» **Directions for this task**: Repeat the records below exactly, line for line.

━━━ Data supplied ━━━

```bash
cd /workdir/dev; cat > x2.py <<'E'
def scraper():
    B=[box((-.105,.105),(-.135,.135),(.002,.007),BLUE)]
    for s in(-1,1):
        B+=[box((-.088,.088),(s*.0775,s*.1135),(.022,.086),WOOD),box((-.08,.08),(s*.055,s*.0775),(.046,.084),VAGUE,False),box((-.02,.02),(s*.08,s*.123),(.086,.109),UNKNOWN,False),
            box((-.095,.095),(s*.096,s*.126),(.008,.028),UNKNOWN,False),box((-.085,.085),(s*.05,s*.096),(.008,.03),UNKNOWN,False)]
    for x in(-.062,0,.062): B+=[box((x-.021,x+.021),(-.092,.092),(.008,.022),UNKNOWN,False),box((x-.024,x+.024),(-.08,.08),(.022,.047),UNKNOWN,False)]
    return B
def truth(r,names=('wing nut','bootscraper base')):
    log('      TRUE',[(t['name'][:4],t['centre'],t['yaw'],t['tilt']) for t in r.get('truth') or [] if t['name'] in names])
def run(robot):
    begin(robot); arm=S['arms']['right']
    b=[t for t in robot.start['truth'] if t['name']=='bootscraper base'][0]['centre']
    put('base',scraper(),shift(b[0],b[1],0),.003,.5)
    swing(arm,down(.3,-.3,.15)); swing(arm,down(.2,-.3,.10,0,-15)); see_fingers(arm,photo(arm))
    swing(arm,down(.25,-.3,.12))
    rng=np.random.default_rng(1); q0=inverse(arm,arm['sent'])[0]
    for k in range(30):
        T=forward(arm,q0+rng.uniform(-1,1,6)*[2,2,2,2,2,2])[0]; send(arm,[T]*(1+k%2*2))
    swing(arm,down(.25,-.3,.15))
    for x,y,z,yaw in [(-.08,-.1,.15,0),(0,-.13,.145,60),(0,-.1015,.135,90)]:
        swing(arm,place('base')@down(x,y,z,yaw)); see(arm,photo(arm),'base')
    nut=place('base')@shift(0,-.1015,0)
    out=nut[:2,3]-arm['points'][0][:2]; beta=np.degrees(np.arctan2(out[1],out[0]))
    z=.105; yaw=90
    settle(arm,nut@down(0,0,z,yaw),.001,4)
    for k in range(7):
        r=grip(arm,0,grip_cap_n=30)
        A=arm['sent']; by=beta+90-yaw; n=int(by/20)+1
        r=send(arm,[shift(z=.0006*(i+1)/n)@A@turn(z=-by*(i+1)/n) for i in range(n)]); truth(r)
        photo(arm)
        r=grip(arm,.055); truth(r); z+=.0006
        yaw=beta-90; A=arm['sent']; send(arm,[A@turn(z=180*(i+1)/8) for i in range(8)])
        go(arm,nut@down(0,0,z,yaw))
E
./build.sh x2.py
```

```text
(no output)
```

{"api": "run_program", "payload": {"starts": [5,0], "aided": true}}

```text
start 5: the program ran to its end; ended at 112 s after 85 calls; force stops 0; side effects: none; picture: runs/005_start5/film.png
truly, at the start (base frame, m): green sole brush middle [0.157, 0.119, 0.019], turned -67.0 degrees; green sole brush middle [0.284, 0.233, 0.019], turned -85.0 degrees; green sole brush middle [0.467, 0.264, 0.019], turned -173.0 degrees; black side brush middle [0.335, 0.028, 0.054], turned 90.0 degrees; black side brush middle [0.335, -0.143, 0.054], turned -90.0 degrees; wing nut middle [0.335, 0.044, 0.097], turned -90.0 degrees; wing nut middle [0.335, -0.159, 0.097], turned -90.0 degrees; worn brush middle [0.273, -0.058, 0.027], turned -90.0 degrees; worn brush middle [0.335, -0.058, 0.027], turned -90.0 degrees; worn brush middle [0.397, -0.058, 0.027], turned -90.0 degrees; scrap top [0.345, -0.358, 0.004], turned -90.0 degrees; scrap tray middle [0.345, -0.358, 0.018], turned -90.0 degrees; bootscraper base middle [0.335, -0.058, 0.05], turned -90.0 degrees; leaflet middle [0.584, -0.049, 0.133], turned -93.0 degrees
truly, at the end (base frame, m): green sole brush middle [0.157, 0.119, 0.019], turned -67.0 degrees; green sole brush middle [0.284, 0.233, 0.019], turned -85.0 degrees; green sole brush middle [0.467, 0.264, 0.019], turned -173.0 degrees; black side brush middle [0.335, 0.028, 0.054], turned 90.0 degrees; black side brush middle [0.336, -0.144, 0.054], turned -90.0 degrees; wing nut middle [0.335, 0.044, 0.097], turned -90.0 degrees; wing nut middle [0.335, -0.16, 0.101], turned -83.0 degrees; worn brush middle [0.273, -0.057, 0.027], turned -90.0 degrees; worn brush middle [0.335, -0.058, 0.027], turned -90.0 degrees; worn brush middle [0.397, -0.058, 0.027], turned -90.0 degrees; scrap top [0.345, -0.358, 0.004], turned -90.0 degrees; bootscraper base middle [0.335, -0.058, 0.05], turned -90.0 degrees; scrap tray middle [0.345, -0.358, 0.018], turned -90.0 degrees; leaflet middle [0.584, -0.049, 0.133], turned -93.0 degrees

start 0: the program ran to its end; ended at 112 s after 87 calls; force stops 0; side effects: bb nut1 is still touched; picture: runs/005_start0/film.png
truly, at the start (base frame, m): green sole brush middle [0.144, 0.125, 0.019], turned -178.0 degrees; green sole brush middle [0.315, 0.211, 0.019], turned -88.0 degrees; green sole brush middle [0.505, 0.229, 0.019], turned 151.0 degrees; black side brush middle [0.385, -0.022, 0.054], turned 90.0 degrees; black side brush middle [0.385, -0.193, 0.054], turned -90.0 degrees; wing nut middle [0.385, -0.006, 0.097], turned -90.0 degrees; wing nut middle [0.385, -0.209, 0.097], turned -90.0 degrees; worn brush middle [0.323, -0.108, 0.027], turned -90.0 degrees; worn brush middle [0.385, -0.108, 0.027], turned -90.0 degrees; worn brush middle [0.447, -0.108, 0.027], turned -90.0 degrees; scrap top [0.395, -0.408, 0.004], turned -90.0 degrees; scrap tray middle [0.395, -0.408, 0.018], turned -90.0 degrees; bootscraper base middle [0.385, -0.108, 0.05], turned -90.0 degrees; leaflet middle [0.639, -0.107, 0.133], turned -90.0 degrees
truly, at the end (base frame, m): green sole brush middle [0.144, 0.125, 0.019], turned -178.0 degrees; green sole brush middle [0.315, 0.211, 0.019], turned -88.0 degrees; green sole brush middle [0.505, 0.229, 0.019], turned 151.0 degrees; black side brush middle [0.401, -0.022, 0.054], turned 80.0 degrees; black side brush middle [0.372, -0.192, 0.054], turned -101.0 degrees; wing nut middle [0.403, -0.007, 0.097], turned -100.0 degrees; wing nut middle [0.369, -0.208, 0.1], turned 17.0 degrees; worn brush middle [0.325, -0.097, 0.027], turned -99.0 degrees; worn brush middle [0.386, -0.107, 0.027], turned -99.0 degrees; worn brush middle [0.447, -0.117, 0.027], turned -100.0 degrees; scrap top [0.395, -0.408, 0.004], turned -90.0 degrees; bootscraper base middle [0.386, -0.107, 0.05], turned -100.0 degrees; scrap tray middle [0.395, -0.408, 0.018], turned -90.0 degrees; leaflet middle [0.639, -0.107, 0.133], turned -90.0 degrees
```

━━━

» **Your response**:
```bash
cd /workdir/dev; cat > x2.py <<'E'
def scraper():
    B=[box((-.105,.105),(-.135,.135),(.002,.007),BLUE)]
    for s in(-1,1):
        B+=[box((-.088,.088),(s*.0775,s*.1135),(.022,.086),WOOD),box((-.08,.08),(s*.055,s*.0775),(.046,.084),VAGUE,False),box((-.02,.02),(s*.08,s*.123),(.086,.109),UNKNOWN,False),
            box((-.095,.095),(s*.096,s*.126),(.008,.028),UNKNOWN,False),box((-.085,.085),(s*.05,s*.096),(.008,.03),UNKNOWN,False)]
    for x in(-.062,0,.062): B+=[box((x-.021,x+.021),(-.092,.092),(.008,.022),UNKNOWN,False),box((x-.024,x+.024),(-.08,.08),(.022,.047),UNKNOWN,False)]
    return B
def truth(r,names=('wing nut','bootscraper base')):
    log('      TRUE',[(t['name'][:4],t['centre'],t['yaw'],t['tilt']) for t in r.get('truth') or [] if t['name'] in names])
def run(robot):
    begin(robot); arm=S['arms']['right']
    b=[t for t in robot.start['truth'] if t['name']=='bootscraper base'][0]['centre']
    put('base',scraper(),shift(b[0],b[1],0),.003,.5)
    swing(arm,down(.3,-.3,.15)); swing(arm,down(.2,-.3,.10,0,-15)); see_fingers(arm,photo(arm))
    swing(arm,down(.25,-.3,.12))
    rng=np.random.default_rng(1); q0=inverse(arm,arm['sent'])[0]
    for k in range(30):
        T=forward(arm,q0+rng.uniform(-1,1,6)*[2,2,2,2,2,2])[0]; send(arm,[T]*(1+k%2*2))
    swing(arm,down(.25,-.3,.15))
    for x,y,z,yaw in [(-.08,-.1,.15,0),(0,-.13,.145,60),(0,-.1015,.135,90)]:
        swing(arm,place('base')@down(x,y,z,yaw)); see(arm,photo(arm),'base')
    nut=place('base')@shift(0,-.1015,0)
    out=nut[:2,3]-arm['points'][0][:2]; beta=np.degrees(np.arctan2(out[1],out[0]))
    z=.105; yaw=90
    settle(arm,nut@down(0,0,z,yaw),.001,4)
    for k in range(7):
        r=grip(arm,0,grip_cap_n=30)
        A=arm['sent']; by=beta+90-yaw; n=int(by/20)+1
        r=send(arm,[shift(z=.0006*(i+1)/n)@A@turn(z=-by*(i+1)/n) for i in range(n)]); truth(r)
        photo(arm)
        r=grip(arm,.055); truth(r); z+=.0006
        yaw=beta-90; A=arm['sent']; send(arm,[A@turn(z=180*(i+1)/8) for i in range(8)])
        go(arm,nut@down(0,0,z,yaw))
E
./build.sh x2.py
```

```text
(no output)
```

{"api": "run_program", "payload": {"starts": [5,0], "aided": true}}

```text
start 5: the program ran to its end; ended at 112 s after 85 calls; force stops 0; side effects: none; picture: runs/005_start5/film.png
truly, at the start (base frame, m): green sole brush middle [0.157, 0.119, 0.019], turned -67.0 degrees; green sole brush middle [0.284, 0.233, 0.019], turned -85.0 degrees; green sole brush middle [0.467, 0.264, 0.019], turned -173.0 degrees; black side brush middle [0.335, 0.028, 0.054], turned 90.0 degrees; black side brush middle [0.335, -0.143, 0.054], turned -90.0 degrees; wing nut middle [0.335, 0.044, 0.097], turned -90.0 degrees; wing nut middle [0.335, -0.159, 0.097], turned -90.0 degrees; worn brush middle [0.273, -0.058, 0.027], turned -90.0 degrees; worn brush middle [0.335, -0.058, 0.027], turned -90.0 degrees; worn brush middle [0.397, -0.058, 0.027], turned -90.0 degrees; scrap top [0.345, -0.358, 0.004], turned -90.0 degrees; scrap tray middle [0.345, -0.358, 0.018], turned -90.0 degrees; bootscraper base middle [0.335, -0.058, 0.05], turned -90.0 degrees; leaflet middle [0.584, -0.049, 0.133], turned -93.0 degrees
truly, at the end (base frame, m): green sole brush middle [0.157, 0.119, 0.019], turned -67.0 degrees; green sole brush middle [0.284, 0.233, 0.019], turned -85.0 degrees; green sole brush middle [0.467, 0.264, 0.019], turned -173.0 degrees; black side brush middle [0.335, 0.028, 0.054], turned 90.0 degrees; black side brush middle [0.336, -0.144, 0.054], turned -90.0 degrees; wing nut middle [0.335, 0.044, 0.097], turned -90.0 degrees; wing nut middle [0.335, -0.16, 0.101], turned -83.0 degrees; worn brush middle [0.273, -0.057, 0.027], turned -90.0 degrees; worn brush middle [0.335, -0.058, 0.027], turned -90.0 degrees; worn brush middle [0.397, -0.058, 0.027], turned -90.0 degrees; scrap top [0.345, -0.358, 0.004], turned -90.0 degrees; bootscraper base middle [0.335, -0.058, 0.05], turned -90.0 degrees; scrap tray middle [0.345, -0.358, 0.018], turned -90.0 degrees; leaflet middle [0.584, -0.049, 0.133], turned -93.0 degrees

start 0: the program ran to its end; ended at 112 s after 87 calls; force stops 0; side effects: bb nut1 is still touched; picture: runs/005_start0/film.png
truly, at the start (base frame, m): green sole brush middle [0.144, 0.125, 0.019], turned -178.0 degrees; green sole brush middle [0.315, 0.211, 0.019], turned -88.0 degrees; green sole brush middle [0.505, 0.229, 0.019], turned 151.0 degrees; black side brush middle [0.385, -0.022, 0.054], turned 90.0 degrees; black side brush middle [0.385, -0.193, 0.054], turned -90.0 degrees; wing nut middle [0.385, -0.006, 0.097], turned -90.0 degrees; wing nut middle [0.385, -0.209, 0.097], turned -90.0 degrees; worn brush middle [0.323, -0.108, 0.027], turned -90.0 degrees; worn brush middle [0.385, -0.108, 0.027], turned -90.0 degrees; worn brush middle [0.447, -0.108, 0.027], turned -90.0 degrees; scrap top [0.395, -0.408, 0.004], turned -90.0 degrees; scrap tray middle [0.395, -0.408, 0.018], turned -90.0 degrees; bootscraper base middle [0.385, -0.108, 0.05], turned -90.0 degrees; leaflet middle [0.639, -0.107, 0.133], turned -90.0 degrees
truly, at the end (base frame, m): green sole brush middle [0.144, 0.125, 0.019], turned -178.0 degrees; green sole brush middle [0.315, 0.211, 0.019], turned -88.0 degrees; green sole brush middle [0.505, 0.229, 0.019], turned 151.0 degrees; black side brush middle [0.401, -0.022, 0.054], turned 80.0 degrees; black side brush middle [0.372, -0.192, 0.054], turned -101.0 degrees; wing nut middle [0.403, -0.007, 0.097], turned -100.0 degrees; wing nut middle [0.369, -0.208, 0.1], turned 17.0 degrees; worn brush middle [0.325, -0.097, 0.027], turned -99.0 degrees; worn brush middle [0.386, -0.107, 0.027], turned -99.0 degrees; worn brush middle [0.447, -0.117, 0.027], turned -100.0 degrees; scrap top [0.395, -0.408, 0.004], turned -90.0 degrees; bootscraper base middle [0.386, -0.107, 0.05], turned -100.0 degrees; scrap tray middle [0.395, -0.408, 0.018], turned -90.0 degrees; leaflet middle [0.639, -0.107, 0.133], turned -90.0 degrees
```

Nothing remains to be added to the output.